Thoughts for Easter Weekend

“By these three days [the Triduum*] all the world is called to attention. Everything that is and ever was and ever will be, the macro and the micro, the galaxies beyond number and the microbes beyond notice—everything is mysteriously entangled with what happened, with what happens, in these days. This is the axis mundi, the center upon which the cosmos turns. In the derelict who cries from the cross is, or so Christians say, the Alpha and the Omega, the beginning and the end.”

–Richard John Neuhaus, Death on a Friday Afternoon

(*The three days of Maundy Thursday, Good Friday, and Holy Saturday are traditionally referred to as the Triduum)
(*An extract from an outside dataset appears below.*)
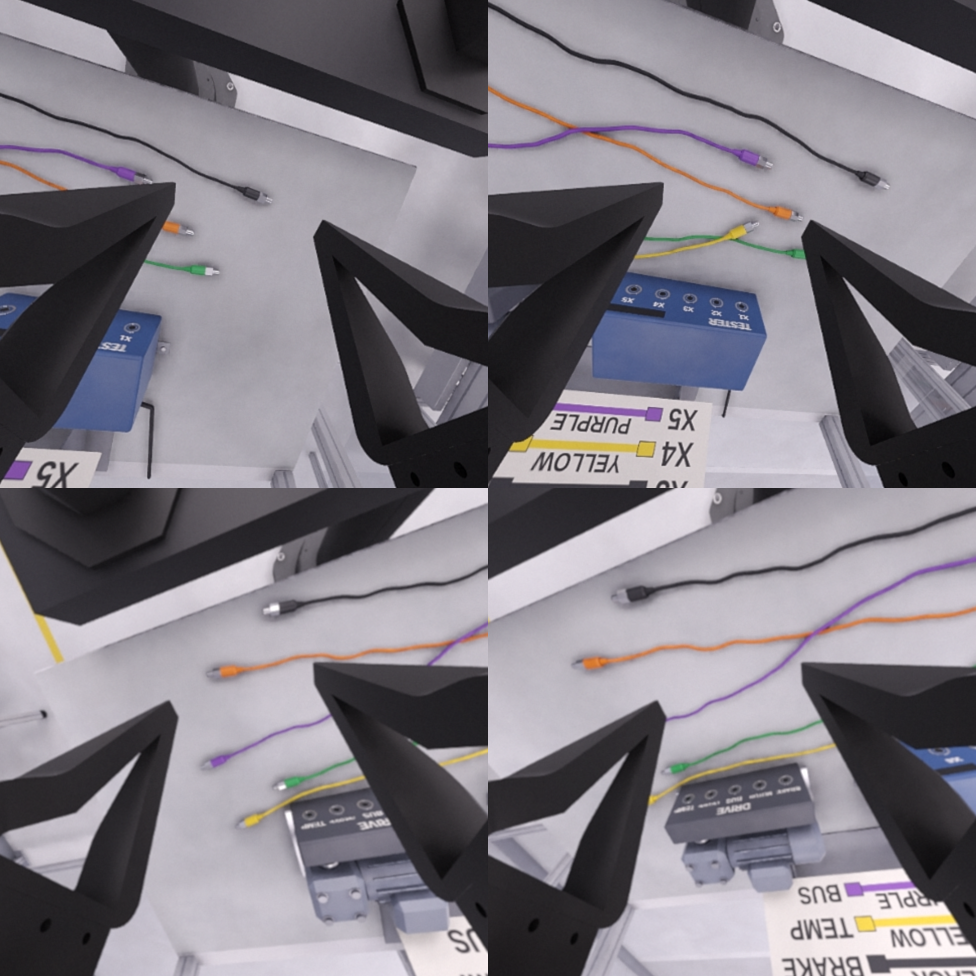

“But on this Good Friday we ought to consider of our own free will the terrors of life, so that we may stand fast when we must face the abyss and endure it. For we are all gathered round the cross of the crucified, whether we look up to him or try to look past him, whether we are at the moment quite happy and merry (this is not forbidden) or frightened to death.

We are standing under the cross, being ourselves delivered to death, imprisoned in guilt, disappointed, deficient in love, selfish and cowardly, suffering through ourselves, through others, through life itself, which we do not understand. Of course, if we are just quite comfortable we protest against such a pessimistic outlook which wants to take away our joy in life (which is quite untrue); when we are vigorous in body and soul we refuse to believe that this will not last forever. Yet we are always under the cross.

Would it not therefore be a good thing to look up to him whom they have pierced   . . . Surely we ought to have the courage to let our heart be seized by God’s grace and to accept the scandal and absurdity of our inescapable situation as ‘the power of God and the wisdom of God’ by looking up at the crucified and entering into the mystery of his death.”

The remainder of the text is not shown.